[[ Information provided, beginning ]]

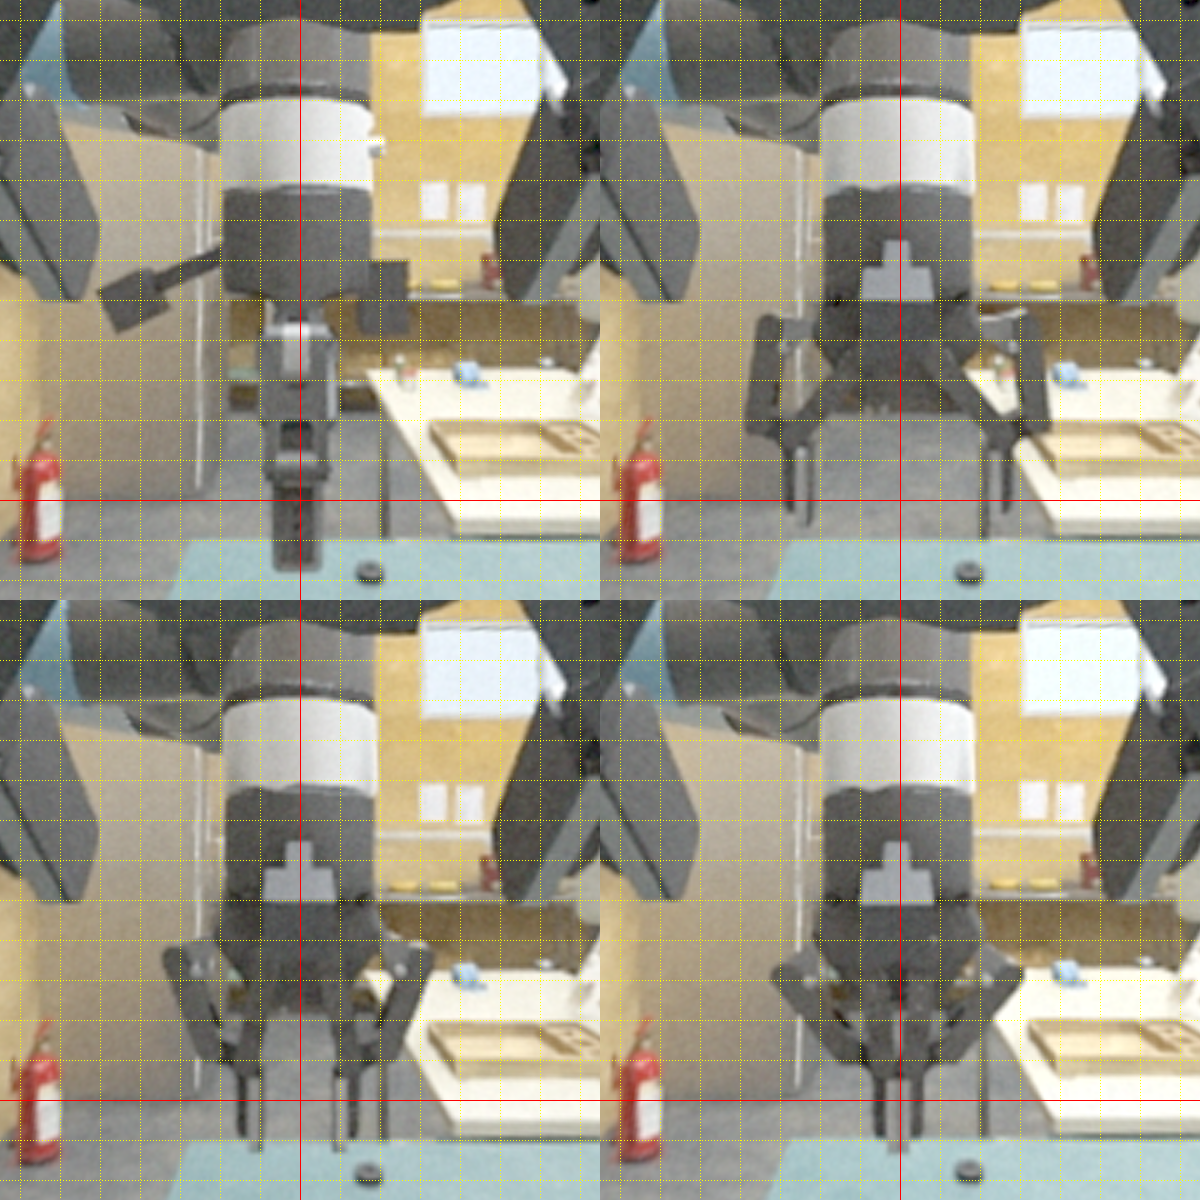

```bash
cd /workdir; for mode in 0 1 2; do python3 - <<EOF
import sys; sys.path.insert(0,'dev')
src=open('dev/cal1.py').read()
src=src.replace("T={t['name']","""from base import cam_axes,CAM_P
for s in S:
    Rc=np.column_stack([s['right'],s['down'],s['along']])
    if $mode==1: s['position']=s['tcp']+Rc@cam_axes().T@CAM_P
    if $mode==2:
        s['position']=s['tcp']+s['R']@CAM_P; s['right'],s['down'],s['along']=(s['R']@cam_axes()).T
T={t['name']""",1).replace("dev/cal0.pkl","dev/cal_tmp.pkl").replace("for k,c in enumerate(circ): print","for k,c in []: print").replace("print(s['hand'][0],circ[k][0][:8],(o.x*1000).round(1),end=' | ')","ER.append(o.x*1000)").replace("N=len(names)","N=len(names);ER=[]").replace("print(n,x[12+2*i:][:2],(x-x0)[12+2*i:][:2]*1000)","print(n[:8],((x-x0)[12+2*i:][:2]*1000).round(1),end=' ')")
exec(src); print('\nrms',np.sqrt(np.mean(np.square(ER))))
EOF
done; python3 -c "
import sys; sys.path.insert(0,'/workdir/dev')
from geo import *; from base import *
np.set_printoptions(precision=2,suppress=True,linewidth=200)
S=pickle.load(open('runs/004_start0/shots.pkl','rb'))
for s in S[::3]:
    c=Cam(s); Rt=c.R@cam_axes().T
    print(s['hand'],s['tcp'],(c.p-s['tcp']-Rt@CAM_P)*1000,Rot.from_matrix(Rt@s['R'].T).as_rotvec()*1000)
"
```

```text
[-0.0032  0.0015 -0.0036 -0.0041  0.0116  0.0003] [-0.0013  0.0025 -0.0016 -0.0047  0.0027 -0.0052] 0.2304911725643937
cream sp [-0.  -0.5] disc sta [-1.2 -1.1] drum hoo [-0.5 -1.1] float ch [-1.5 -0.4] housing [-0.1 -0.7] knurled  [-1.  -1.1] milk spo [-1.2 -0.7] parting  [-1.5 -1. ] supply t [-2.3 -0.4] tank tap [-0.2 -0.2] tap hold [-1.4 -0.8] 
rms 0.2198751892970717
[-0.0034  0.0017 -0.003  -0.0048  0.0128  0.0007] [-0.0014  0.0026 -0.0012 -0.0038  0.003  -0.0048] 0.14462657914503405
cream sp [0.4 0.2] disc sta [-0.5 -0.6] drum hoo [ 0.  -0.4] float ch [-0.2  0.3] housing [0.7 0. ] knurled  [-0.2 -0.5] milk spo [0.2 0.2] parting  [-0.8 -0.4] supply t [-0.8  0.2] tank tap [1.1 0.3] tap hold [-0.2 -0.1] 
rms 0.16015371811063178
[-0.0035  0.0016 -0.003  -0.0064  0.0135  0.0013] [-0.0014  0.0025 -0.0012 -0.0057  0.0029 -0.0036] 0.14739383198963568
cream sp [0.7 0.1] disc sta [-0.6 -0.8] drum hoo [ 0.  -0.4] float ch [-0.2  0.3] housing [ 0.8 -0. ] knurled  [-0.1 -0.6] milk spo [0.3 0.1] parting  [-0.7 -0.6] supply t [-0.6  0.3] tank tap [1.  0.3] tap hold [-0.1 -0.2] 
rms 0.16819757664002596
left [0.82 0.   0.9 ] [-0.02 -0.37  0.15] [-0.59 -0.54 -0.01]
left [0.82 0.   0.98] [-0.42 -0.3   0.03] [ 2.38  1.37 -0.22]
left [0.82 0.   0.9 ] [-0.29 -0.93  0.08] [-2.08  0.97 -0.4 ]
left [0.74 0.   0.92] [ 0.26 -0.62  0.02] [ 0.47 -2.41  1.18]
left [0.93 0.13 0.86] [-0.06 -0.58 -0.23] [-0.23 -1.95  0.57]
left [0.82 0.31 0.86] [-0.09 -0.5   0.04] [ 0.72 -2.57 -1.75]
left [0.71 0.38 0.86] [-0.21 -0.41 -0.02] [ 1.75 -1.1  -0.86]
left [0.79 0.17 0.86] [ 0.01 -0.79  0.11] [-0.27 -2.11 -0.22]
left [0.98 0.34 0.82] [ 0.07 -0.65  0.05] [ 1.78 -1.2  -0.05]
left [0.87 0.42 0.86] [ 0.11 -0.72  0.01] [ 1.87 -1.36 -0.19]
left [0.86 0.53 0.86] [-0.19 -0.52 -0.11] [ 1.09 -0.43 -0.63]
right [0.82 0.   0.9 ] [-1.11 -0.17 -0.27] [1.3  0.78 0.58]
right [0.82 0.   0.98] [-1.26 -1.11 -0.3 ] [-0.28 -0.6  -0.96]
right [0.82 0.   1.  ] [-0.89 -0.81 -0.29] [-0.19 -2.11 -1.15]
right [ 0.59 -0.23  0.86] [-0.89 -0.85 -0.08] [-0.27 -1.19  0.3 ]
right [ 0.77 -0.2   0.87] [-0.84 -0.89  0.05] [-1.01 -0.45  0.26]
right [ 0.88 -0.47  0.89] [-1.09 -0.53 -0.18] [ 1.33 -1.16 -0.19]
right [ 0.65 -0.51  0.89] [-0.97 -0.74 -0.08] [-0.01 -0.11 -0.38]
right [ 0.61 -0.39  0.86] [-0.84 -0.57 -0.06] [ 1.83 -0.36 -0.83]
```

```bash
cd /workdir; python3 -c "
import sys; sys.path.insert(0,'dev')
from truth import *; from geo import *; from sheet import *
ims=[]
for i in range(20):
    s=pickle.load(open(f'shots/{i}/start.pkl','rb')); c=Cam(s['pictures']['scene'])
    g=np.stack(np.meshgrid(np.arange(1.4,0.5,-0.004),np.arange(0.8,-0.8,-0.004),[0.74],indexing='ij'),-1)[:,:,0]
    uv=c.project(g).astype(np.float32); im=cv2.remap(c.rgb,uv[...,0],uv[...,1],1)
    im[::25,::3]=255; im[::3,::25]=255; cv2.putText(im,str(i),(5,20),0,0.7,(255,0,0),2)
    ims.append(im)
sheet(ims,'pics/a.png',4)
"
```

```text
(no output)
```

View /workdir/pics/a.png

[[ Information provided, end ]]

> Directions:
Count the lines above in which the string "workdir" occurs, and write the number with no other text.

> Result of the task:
4